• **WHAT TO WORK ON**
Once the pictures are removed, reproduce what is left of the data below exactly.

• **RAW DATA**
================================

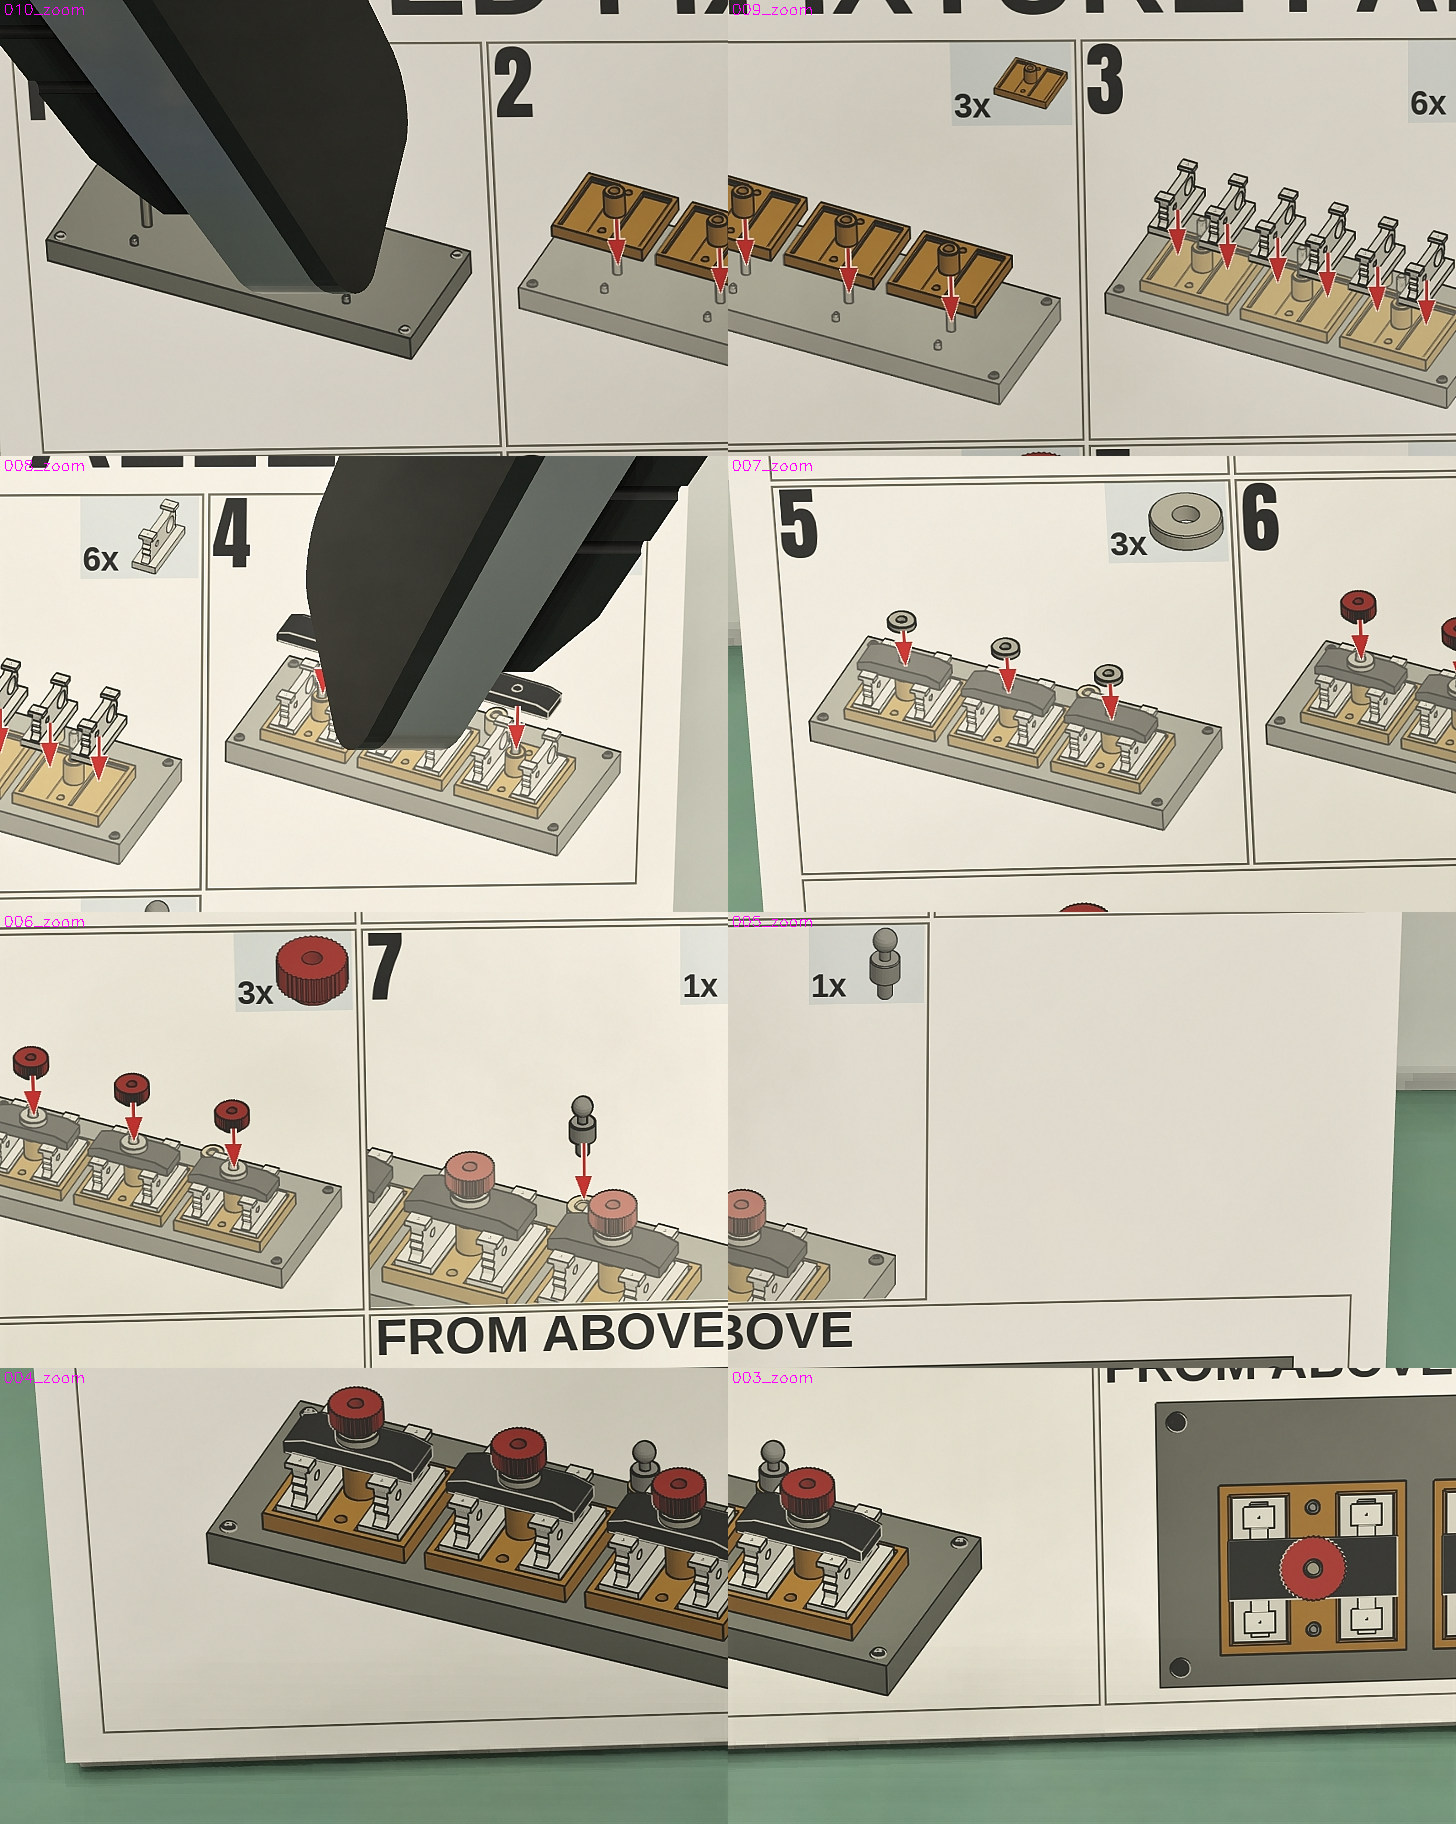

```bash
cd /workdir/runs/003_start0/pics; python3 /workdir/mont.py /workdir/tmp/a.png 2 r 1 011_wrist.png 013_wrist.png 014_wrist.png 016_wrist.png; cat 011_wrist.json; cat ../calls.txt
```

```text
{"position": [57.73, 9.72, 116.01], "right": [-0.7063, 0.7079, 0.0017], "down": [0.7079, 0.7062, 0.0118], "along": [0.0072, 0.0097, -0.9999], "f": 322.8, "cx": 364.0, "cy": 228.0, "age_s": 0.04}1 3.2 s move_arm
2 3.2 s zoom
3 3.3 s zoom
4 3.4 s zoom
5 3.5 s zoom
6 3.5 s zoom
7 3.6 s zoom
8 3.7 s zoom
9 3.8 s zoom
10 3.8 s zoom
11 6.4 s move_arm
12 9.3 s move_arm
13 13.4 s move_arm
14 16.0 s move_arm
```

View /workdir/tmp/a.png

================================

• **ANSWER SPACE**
```bash
cd /workdir/runs/003_start0/pics; python3 /workdir/mont.py /workdir/tmp/a.png 2 r 1 011_wrist.png 013_wrist.png 014_wrist.png 016_wrist.png; cat 011_wrist.json; cat ../calls.txt
```

```text
{"position": [57.73, 9.72, 116.01], "right": [-0.7063, 0.7079, 0.0017], "down": [0.7079, 0.7062, 0.0118], "along": [0.0072, 0.0097, -0.9999], "f": 322.8, "cx": 364.0, "cy": 228.0, "age_s": 0.04}1 3.2 s move_arm
2 3.2 s zoom
3 3.3 s zoom
4 3.4 s zoom
5 3.5 s zoom
6 3.5 s zoom
7 3.6 s zoom
8 3.7 s zoom
9 3.8 s zoom
10 3.8 s zoom
11 6.4 s move_arm
12 9.3 s move_arm
13 13.4 s move_arm
14 16.0 s move_arm
```

View /workdir/tmp/a.png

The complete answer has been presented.